Filming also took place at the thermal baths in Luxeuil-les-Bains, in the Haute-Saône department. Interior scenes were shot at Boulogne Studios near Paris.

===Writing and adaptation===
Kundera served as an active consultant during the making of the film. Kundera wrote the poem that Tomas whispers into Tereza's ear as she is falling asleep specifically for the film.

In a note to the Czech edition of the book, Kundera remarks that the movie had very little to do with the spirit either of the novel or the characters in it. In the same note Kundera goes on to say that after this experience he no longer allows any adaptations of his work.

Many critics have focused on how much of the book was successfully captured, or could be captured, on film. Some commentators, such as Cattrysse Patrick, have argued that the film must be viewed in a different light, with the book as only one source of inspiration.

===Soundtrack===

The film makes extensive use of classical pieces by Czech composer Leoš Janáček, especially his "On an Overgrown Path" piano compositions. It also features a performance of the Beatles' song "Hey Jude" by Marta Kubišová in Czech as well as the traditional Czechoslovak folk song "Joj, Joj, Joj", performed by Jarmila Šuláková and Vojtěch Jochec.

==Reception and legacy==
===Critical response===

The film holds an approval rating of 86% on the review aggregator website Rotten Tomatoes, based on 29 reviews.
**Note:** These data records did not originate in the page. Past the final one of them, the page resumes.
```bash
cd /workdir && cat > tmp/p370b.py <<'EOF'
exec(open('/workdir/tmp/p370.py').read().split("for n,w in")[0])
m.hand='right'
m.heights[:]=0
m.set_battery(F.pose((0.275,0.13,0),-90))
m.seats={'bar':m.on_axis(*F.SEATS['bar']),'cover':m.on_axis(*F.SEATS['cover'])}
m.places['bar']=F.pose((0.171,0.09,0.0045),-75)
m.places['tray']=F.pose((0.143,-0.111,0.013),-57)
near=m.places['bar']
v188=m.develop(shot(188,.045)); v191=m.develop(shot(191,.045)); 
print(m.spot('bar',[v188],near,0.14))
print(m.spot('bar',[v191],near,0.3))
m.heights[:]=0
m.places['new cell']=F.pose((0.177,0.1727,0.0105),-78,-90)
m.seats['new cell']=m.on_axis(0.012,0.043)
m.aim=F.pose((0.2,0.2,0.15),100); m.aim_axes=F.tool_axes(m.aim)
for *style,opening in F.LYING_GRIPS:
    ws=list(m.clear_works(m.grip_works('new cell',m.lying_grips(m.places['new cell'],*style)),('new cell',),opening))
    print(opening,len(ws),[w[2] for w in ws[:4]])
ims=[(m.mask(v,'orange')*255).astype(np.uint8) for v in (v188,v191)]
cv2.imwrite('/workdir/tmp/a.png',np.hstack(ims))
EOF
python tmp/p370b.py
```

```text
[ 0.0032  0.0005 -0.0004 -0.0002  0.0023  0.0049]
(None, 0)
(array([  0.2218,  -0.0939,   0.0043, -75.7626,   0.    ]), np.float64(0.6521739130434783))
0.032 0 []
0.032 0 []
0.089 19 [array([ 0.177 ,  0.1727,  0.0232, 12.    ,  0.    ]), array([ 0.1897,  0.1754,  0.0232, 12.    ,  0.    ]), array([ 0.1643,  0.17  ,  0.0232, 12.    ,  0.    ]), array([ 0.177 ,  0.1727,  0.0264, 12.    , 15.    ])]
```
The website's consensus reads, "Exploring sexual mores against the backdrop of real-life social upheaval, The Unbearable Lightness of Being artfully blends the political and the erotic." Metacritic, which uses a weighted average, assigned the a score of 73 out of 100, based on 17 critics, indicating "generally favorable" reviews.

===Accolades===
The film was nominated for two Academy Awards: Jean-Claude Carrière and Philip Kaufman for Best Adapted Screenplay and Sven Nykvist for Best Cinematography. The film was listed 87th by the American Film Institute in its 2002 list AFI's 100 Years...100 Passions.

===Home media===
It was released on VHS and Betamax on December 29, 1988. A digitally restored version of the film was released on DVD by The Criterion Collection in November 1999. The release includes audio commentary by director Philip Kaufman, co-writer Jean-Claude Carrière, editor Walter Murch, and actress Lena Olin. It was re-released on DVD by Warner Home Video as a 2-disc special edition on February 28, 2006.

===Preservation===
The Unbearable Lightness of Being was preserved by the Academy Film Archive in 2019.